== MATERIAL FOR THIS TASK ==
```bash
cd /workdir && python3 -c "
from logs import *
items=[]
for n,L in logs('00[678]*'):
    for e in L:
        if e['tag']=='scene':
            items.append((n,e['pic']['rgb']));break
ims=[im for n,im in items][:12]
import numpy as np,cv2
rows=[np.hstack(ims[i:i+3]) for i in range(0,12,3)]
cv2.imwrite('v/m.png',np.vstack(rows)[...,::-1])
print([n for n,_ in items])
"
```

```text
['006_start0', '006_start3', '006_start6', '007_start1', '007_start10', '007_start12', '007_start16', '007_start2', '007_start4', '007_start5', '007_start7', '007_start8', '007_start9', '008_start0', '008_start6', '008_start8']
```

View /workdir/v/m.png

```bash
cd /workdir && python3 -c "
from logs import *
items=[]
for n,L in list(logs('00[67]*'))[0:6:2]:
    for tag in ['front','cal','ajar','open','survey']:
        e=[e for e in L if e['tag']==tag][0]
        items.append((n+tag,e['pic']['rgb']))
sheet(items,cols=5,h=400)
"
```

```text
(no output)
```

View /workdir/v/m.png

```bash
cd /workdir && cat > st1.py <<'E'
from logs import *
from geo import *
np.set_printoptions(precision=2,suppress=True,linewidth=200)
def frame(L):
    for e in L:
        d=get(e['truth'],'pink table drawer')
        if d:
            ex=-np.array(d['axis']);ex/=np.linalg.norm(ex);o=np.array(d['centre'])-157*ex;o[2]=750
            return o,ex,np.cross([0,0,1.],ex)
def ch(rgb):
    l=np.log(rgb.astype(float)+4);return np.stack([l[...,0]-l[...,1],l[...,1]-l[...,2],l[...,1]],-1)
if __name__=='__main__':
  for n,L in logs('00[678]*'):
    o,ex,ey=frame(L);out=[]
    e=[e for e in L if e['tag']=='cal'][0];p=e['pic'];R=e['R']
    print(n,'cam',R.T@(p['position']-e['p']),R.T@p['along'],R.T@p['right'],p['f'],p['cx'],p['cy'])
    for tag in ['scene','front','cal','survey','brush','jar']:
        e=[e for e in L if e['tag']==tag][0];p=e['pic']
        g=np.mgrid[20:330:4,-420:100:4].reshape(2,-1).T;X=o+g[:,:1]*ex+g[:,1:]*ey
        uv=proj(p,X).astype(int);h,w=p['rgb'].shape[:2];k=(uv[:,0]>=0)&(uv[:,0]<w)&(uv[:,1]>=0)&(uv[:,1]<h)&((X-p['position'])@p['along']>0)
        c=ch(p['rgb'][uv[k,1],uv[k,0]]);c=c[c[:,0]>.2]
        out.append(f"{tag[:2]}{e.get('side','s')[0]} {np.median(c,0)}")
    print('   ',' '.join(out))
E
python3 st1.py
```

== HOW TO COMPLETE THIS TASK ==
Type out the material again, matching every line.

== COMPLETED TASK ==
```bash
cd /workdir && python3 -c "
from logs import *
items=[]
for n,L in logs('00[678]*'):
    for e in L:
        if e['tag']=='scene':
            items.append((n,e['pic']['rgb']));break
ims=[im for n,im in items][:12]
import numpy as np,cv2
rows=[np.hstack(ims[i:i+3]) for i in range(0,12,3)]
cv2.imwrite('v/m.png',np.vstack(rows)[...,::-1])
print([n for n,_ in items])
"
```

```text
['006_start0', '006_start3', '006_start6', '007_start1', '007_start10', '007_start12', '007_start16', '007_start2', '007_start4', '007_start5', '007_start7', '007_start8', '007_start9', '008_start0', '008_start6', '008_start8']
```

View /workdir/v/m.png

```bash
cd /workdir && python3 -c "
from logs import *
items=[]
for n,L in list(logs('00[67]*'))[0:6:2]:
    for tag in ['front','cal','ajar','open','survey']:
        e=[e for e in L if e['tag']==tag][0]
        items.append((n+tag,e['pic']['rgb']))
sheet(items,cols=5,h=400)
"
```

```text
(no output)
```

View /workdir/v/m.png

```bash
cd /workdir && cat > st1.py <<'E'
from logs import *
from geo import *
np.set_printoptions(precision=2,suppress=True,linewidth=200)
def frame(L):
    for e in L:
        d=get(e['truth'],'pink table drawer')
        if d:
            ex=-np.array(d['axis']);ex/=np.linalg.norm(ex);o=np.array(d['centre'])-157*ex;o[2]=750
            return o,ex,np.cross([0,0,1.],ex)
def ch(rgb):
    l=np.log(rgb.astype(float)+4);return np.stack([l[...,0]-l[...,1],l[...,1]-l[...,2],l[...,1]],-1)
if __name__=='__main__':
  for n,L in logs('00[678]*'):
    o,ex,ey=frame(L);out=[]
    e=[e for e in L if e['tag']=='cal'][0];p=e['pic'];R=e['R']
    print(n,'cam',R.T@(p['position']-e['p']),R.T@p['along'],R.T@p['right'],p['f'],p['cx'],p['cy'])
    for tag in ['scene','front','cal','survey','brush','jar']:
        e=[e for e in L if e['tag']==tag][0];p=e['pic']
        g=np.mgrid[20:330:4,-420:100:4].reshape(2,-1).T;X=o+g[:,:1]*ex+g[:,1:]*ey
        uv=proj(p,X).astype(int);h,w=p['rgb'].shape[:2];k=(uv[:,0]>=0)&(uv[:,0]<w)&(uv[:,1]>=0)&(uv[:,1]<h)&((X-p['position'])@p['along']>0)
        c=ch(p['rgb'][uv[k,1],uv[k,0]]);c=c[c[:,0]>.2]
        out.append(f"{tag[:2]}{e.get('side','s')[0]} {np.median(c,0)}")
    print('   ',' '.join(out))
E
python3 st1.py
```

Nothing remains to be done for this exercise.